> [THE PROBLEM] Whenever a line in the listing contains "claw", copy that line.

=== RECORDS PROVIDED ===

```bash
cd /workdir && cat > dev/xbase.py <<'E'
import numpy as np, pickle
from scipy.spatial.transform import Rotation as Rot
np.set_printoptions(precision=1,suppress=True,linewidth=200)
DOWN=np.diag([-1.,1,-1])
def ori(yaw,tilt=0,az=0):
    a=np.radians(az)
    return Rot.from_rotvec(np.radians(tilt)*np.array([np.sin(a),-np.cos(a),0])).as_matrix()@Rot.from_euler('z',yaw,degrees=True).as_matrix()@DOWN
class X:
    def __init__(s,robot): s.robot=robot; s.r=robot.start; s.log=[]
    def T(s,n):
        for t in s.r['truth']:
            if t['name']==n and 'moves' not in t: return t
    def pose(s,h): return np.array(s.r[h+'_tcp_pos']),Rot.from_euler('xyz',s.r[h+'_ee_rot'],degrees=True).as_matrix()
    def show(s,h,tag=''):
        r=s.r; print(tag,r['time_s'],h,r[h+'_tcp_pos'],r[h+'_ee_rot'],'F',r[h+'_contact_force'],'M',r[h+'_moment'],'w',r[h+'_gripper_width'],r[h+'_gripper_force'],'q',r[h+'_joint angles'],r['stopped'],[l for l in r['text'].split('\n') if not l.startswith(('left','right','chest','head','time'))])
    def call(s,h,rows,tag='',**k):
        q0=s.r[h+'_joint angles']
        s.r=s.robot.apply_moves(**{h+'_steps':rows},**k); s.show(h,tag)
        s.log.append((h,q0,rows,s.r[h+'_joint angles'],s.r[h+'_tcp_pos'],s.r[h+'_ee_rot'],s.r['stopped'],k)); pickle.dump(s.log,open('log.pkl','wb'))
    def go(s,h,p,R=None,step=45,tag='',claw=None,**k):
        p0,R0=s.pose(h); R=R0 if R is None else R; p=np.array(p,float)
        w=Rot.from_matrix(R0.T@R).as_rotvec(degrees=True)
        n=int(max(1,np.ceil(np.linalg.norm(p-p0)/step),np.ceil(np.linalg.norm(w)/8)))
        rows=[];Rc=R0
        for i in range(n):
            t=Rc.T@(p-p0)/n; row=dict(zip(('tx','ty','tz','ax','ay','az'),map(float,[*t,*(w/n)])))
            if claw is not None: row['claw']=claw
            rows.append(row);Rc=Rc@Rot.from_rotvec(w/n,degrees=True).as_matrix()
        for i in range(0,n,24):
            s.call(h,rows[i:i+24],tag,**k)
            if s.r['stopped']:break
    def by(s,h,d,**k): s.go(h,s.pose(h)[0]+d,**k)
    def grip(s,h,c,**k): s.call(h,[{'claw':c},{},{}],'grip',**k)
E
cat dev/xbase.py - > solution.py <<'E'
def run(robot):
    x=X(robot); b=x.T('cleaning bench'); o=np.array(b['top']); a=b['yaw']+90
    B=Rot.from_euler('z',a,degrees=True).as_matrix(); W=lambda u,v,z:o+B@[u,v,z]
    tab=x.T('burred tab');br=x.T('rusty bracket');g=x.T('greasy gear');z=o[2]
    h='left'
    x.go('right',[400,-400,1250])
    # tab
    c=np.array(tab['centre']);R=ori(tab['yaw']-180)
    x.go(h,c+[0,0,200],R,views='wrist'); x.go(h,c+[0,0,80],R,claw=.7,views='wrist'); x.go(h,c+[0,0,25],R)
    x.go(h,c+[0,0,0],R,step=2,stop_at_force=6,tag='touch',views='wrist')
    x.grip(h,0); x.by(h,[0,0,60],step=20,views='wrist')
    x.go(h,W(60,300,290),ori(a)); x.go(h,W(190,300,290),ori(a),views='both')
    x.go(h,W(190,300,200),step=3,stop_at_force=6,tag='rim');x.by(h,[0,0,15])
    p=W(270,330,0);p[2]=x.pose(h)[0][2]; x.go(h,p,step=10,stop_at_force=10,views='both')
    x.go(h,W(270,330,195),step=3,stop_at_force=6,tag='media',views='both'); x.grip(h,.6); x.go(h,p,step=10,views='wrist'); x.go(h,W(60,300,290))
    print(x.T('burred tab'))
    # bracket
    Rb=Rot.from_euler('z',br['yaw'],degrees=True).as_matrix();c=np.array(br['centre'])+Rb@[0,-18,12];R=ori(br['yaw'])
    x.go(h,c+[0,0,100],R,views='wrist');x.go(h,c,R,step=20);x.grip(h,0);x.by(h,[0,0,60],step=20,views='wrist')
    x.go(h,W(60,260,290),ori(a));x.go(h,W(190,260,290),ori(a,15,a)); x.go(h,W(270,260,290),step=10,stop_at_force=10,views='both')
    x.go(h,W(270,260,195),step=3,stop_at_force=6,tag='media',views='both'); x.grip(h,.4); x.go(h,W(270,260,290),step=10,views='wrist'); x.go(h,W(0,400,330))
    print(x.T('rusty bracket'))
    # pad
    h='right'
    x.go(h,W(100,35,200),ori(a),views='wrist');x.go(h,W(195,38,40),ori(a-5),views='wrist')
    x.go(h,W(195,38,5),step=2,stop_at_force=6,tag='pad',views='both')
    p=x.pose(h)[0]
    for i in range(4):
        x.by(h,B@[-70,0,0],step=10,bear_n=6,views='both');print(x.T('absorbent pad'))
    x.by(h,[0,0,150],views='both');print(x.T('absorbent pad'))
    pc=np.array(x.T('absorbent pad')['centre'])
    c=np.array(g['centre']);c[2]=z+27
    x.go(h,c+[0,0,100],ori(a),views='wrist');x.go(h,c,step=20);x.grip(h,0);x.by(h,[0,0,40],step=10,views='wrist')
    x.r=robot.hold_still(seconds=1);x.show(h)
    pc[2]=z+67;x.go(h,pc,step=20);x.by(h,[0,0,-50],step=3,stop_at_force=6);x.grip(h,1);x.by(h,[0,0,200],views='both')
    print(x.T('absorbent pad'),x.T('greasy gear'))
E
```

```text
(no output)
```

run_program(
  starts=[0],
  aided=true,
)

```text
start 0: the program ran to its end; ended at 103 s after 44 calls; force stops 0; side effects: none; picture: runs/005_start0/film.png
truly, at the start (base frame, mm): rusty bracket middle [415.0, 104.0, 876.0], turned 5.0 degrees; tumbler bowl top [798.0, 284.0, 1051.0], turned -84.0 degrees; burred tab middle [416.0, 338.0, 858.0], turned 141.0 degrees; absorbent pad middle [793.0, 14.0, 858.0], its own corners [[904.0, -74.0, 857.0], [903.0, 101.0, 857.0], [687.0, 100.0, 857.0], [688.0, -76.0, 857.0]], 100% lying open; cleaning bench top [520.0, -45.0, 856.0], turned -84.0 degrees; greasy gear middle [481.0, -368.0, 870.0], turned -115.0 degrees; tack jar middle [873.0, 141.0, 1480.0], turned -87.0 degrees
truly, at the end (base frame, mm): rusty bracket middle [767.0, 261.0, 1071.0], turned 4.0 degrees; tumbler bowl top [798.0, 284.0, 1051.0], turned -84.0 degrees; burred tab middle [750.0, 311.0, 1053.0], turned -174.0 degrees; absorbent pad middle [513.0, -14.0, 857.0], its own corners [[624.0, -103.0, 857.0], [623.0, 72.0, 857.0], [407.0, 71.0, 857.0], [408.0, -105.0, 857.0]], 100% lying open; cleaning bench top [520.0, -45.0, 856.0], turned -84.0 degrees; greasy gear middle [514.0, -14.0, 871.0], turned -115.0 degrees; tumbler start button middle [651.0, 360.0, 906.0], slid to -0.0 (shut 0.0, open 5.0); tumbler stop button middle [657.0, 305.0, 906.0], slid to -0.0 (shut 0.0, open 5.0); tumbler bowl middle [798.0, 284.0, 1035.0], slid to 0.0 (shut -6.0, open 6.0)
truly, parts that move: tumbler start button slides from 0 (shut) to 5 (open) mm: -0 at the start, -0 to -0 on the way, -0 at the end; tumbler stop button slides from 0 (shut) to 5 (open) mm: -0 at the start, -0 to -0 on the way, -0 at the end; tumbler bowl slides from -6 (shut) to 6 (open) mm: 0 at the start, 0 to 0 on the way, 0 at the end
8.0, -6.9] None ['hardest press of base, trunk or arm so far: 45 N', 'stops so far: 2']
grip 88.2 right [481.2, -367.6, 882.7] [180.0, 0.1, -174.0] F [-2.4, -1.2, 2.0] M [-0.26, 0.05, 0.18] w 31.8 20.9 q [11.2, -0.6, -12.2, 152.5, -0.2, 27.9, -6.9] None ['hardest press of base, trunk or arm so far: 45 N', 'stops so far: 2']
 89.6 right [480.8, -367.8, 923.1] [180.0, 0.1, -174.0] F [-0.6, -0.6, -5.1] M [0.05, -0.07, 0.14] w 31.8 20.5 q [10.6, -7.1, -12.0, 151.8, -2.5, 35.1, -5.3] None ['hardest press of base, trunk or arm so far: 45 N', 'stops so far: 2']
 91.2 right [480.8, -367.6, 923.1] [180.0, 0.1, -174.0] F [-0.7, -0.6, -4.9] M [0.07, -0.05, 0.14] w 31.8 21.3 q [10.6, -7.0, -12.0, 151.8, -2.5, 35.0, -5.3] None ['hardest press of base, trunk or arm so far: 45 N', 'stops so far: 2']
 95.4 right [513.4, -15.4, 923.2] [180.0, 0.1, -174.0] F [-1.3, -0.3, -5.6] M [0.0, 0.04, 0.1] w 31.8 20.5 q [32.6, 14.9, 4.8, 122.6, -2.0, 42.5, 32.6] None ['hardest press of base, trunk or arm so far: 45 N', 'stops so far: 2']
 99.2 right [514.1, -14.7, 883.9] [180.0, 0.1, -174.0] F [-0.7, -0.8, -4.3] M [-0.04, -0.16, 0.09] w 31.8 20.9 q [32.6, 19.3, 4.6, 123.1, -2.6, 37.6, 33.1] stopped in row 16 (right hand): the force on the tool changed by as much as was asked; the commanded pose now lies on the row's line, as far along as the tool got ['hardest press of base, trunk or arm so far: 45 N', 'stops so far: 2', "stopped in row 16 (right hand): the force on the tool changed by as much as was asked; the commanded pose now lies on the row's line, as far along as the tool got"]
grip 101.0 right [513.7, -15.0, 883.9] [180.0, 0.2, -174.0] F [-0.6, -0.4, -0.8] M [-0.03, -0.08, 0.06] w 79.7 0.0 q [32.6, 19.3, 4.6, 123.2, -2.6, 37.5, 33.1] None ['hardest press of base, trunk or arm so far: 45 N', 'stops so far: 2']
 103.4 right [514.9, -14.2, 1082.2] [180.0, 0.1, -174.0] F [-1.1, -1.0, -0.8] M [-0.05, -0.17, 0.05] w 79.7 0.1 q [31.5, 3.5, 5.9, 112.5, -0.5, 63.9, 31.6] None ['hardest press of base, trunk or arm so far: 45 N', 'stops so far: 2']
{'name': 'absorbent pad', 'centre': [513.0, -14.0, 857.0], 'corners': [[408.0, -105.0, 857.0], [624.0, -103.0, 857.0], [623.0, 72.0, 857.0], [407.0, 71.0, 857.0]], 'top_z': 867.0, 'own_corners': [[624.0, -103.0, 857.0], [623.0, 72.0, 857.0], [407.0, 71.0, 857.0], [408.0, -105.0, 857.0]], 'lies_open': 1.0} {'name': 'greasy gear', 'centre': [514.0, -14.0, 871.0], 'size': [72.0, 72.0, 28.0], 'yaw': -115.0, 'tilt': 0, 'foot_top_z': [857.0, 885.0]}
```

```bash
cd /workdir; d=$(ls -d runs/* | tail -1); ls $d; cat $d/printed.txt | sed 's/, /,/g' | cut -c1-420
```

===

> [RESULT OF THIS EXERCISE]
    def go(s,h,p,R=None,step=45,tag='',claw=None,**k):
            if claw is not None: row['claw']=claw
    def grip(s,h,c,**k): s.call(h,[{'claw':c},{},{}],'grip',**k)
    x.go(h,c+[0,0,200],R,views='wrist'); x.go(h,c+[0,0,80],R,claw=.7,views='wrist'); x.go(h,c+[0,0,25],R)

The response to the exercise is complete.